We talk to Lithuanian born and London Based artist Rūta about her energetic exhibtion ‘A Red & Blue Soul in the City of Magical Cats’
Rūta, can you tell us about your journey into art?
My love for painting and writing was born when I was a high school student. When I was 12 years old my arts teacher complimented the technique of this one portrait which I painted with gouache using my fingers. That art lesson gave me self-confidence as prior to it I did not see myself as someone who can paint or draw. In my later teens I discovered my love for poetry. Again, thanks to my Lithuanian language and literature teacher who always encouraged my creativity. Art was always a part of my life ever since.

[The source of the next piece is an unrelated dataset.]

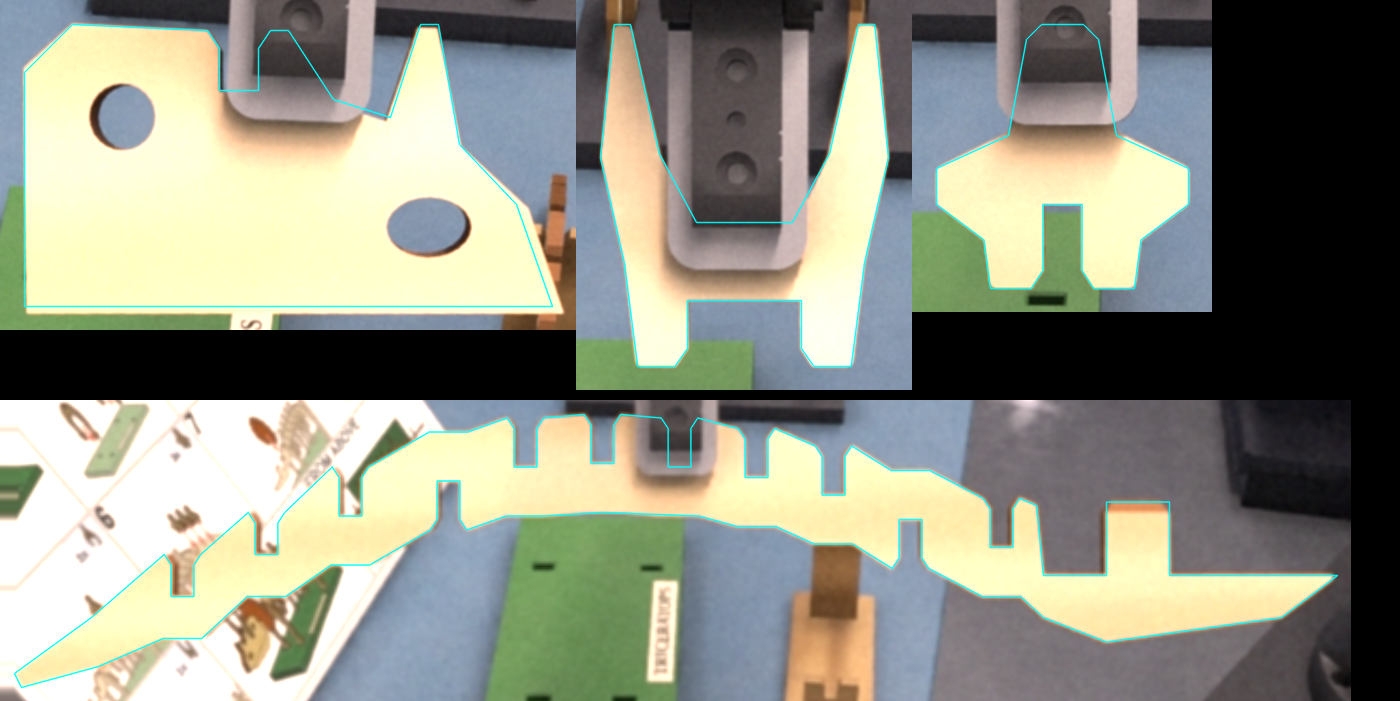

How would your friends describe you?
This question was a tough one. In fact, I might as well do a little research and ask a couple of my friends to describe me in three words. Let’s see what happens :)
Friend 1: Hmmm… Shall I say something sophisticated-ish? A deep thinker, resistant to the environment, brave.
Rūta: It doesn’t have to be sophisticated haha.
Friend 1: Well then, a pessimist. Don’t mention pessimist though.
Friend 2: Caring/giving, non-judgmental and hot (Thank you Friend2!)
Rūta: It’s four words.
Friend 2: Sorry.. I meant to add: “free-minded-rules-are-just-guidelines-person” (Thank you! Feeling so validated!)
Rūta. Thank you! :)
Friend 3: Haha Ok: weird, depressed, loyal, stubborn, “mental’ (Friend3?!). Sorry haha. To me those are positive traits.
Rūta: LOL. Cool! :)
Your current exhibition mixes painting and poetry. Which comes first when you begin a piece?
Paintings. Perhaps because I feel safer and more comfortable in expressing my thoughts and feeling on a canvas rather than in words. The poems were written as an alternative to the descriptions of my paintings but they also tell a story of their own.
Do you write your poetry in your native tongue (Lithuanian) and then translate into English or do you write in English from the beginning?
All my recent poetry was written in English only (including the poems for the exhibition).
We love the textures, colours and raw emotion we feel from ‘The Seasons of Red & Blue Soul Cold Sea’. Can you talk a bit about what this one means to you?
Thank you thank you :). “Cold Sea” belongs to the series “The Season of a Red and Blue Soul”. As you can guess from its title it tells a story about a cold season where one surrenders and accepts life’s ‘chilly weathers’. However, despite not being a season of emotional highs or sunny weathers, it is a season of value for the space of reflection it provides.
What is your studio setup like?
Small and slightly chaotic
If you come up against a creative block what steps do you take to get inspired?
I would focus on something other than art until the inspiration comes back naturally. I try not to force myself to create as I do not want it to feel like a chore.
If you could sit down with anyone in the world for a coffee who would it be and what would you ask them?
Vladimir Putin. “Have you ever played “Sandstorm” on a piano?”
Do you have a favourite quote or motto that you’d like to share?
“Life imitates art far more than art imitates life.” Oscar Wilde
What’s the worst piece of advice you’ve ever been given?
I am not sure if that counts as an advice but when I was a student at high school our economics teacher used to repeat her ‘mantra’ “our wishes are limitless but chances are limited”. It really clashed with the mindset which was being encouraged at my home.
What can we expect from you in 2018? And where can people keep up to date with your latest works?
I am working on a couple of new abstracts. The easiest way to find out about my latest artworks is to follow me on social media, where I am very easy to find. As far as I know I am the only Rūta Skriptaitė in the world.
Finally, how do you prefer to take your coffee?
I prefer when my coffee is a hot chocolate. A non-dairy hot chocolate.
Rūta Skriptaitė is exhibiting at Stantons Coffee House throughout April 2018. Entry is free.